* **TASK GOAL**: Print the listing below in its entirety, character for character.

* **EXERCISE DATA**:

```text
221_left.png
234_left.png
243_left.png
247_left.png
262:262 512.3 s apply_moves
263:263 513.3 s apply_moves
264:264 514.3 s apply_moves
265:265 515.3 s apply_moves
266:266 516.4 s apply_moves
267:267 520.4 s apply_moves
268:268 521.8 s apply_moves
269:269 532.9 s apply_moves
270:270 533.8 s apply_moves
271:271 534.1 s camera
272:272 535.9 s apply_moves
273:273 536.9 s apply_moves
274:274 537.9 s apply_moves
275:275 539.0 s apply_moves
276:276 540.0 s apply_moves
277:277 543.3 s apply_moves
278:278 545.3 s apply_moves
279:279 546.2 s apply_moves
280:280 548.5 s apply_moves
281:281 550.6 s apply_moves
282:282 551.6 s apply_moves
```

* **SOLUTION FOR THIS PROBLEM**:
```text
221_left.png
234_left.png
243_left.png
247_left.png
262:262 512.3 s apply_moves
263:263 513.3 s apply_moves
264:264 514.3 s apply_moves
265:265 515.3 s apply_moves
266:266 516.4 s apply_moves
267:267 520.4 s apply_moves
268:268 521.8 s apply_moves
269:269 532.9 s apply_moves
270:270 533.8 s apply_moves
271:271 534.1 s camera
272:272 535.9 s apply_moves
273:273 536.9 s apply_moves
274:274 537.9 s apply_moves
275:275 539.0 s apply_moves
276:276 540.0 s apply_moves
277:277 543.3 s apply_moves
278:278 545.3 s apply_moves
279:279 546.2 s apply_moves
280:280 548.5 s apply_moves
281:281 550.6 s apply_moves
282:282 551.6 s apply_moves
```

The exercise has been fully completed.